Nursing homes will be accountable for the testing requirement by surveyors who will inspect nursing homes for adherence to the new testing requirements. Facilities that do not comply with the new requirements will be cited for non-compliance and may face enforcement sanctions based on the severity of the noncompliance, such as civil money penalties in excess of $400 per day, or over $8,000 for an instance of noncompliance.

Facilities can offset the cost of testing through funding from the Provider Relief Fund, authorized under the CARES Act. On July 22, 2020, President Trump announced the release of an additional $5 billion from the Provider Relief Fund to help nursing homes address critical needs, including hiring additional staff, increasing testing, and providing additional services, such as technology so residents can connect with their families if they are not able to visit.  The $5 billion comes on top of a previous $4.9 billion allocation of Provider Relief Funds to nursing homes made in May.

New Data Reporting Rules

The emergency regulations will also require hospitals and critical access hospitals to report daily important data critical to support the fight against COVID-19, including, but not limited to elements such as the number of confirmed or suspected COVID-19 positive patients, ICU beds occupied, and availability of essential supplies and equipment such as ventilators and PPE.  These elements are essential for planning, monitoring, and resource allocation during the COVID-19 Public Health Emergency (PHE).  While many hospitals are voluntarily reporting this information now, not all are. The new rules make reporting a requirement of participation in the Medicare and Medicaid programs. This reporting is needed to support broader surveillance of COVID-19.

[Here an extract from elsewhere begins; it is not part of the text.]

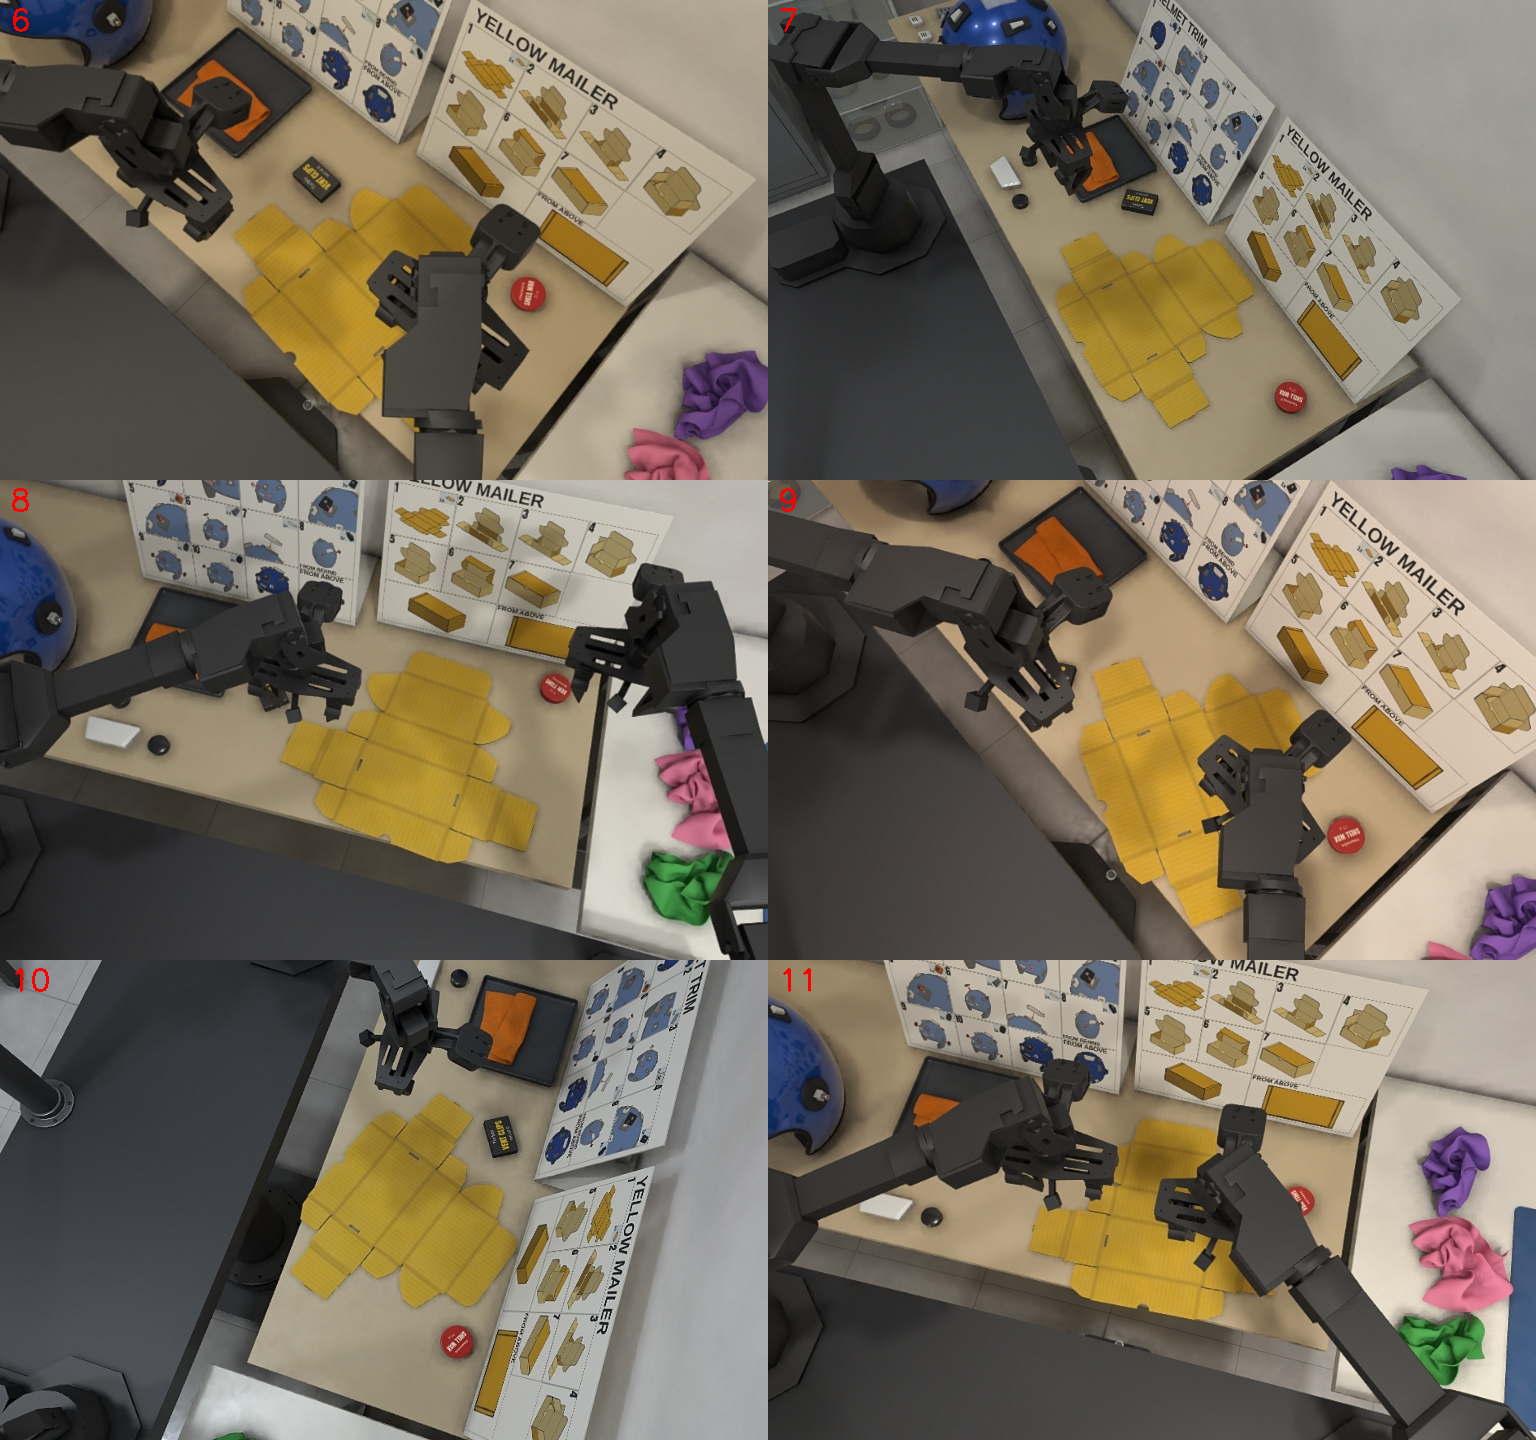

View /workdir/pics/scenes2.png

The new rules also require reporting of in-house test results in order to ensure a more complete picture in the nationwide surveillance of COVID-19, as well as a more efficient allocation of PPE and other vital supplies. Hospitals will face possible termination of Medicare and Medicaid payment if unable to correct reporting deficiencies.

All laboratories conducting COVID-19 testing and reporting patient-specific results—including hospital labs, nursing homes, and other facilities conducting testing for COVID-19—must report their results to the HHS Secretary. If a laboratory does not report the required information, CMS will impose a civil monetary penalty in the amount of $1,000 a day for the first day, and $500 for each subsequent day. Labs will have a one-time, three-week grace period to begin reporting required test data. This requirement complements existing HHS guidance requiring laboratories to report test results and additional information, such as demographic data.

This change allows CMS to take enforcement action against laboratories that fail to provide the required data, which is needed by federal, state, and local officials to conduct effective surveillance of the COVID-19 pandemic. 

Finally, CMS is revised its previous policy that covered repeated COVID-19 testing for Medicare beneficiaries without practitioner orders during the PHE. The revised policy specifies that each beneficiary may receive one COVID-19 test without the order of a physician or other health practitioner, but Medicare will require such an order for all further COVID-19 tests. This change helps ensure that beneficiaries receive appropriate medical attention if they need multiple tests. It is also designed to stop fraudsters from performing or billing for unnecessary tests.

To help ensure that beneficiaries have broad access to testing, CMS is also paying for tests when ordered by a pharmacist or other healthcare professional authorized under applicable state law to order diagnostic laboratory tests. Medicare makes payment for services of pharmacists and certain other healthcare professionals only when they have an arrangement with a physician or other billing practitioner. The changes being made allow Medicare to continue to pay for these tests during the PHE when they are ordered by pharmacists and other healthcare professionals without such an arrangement.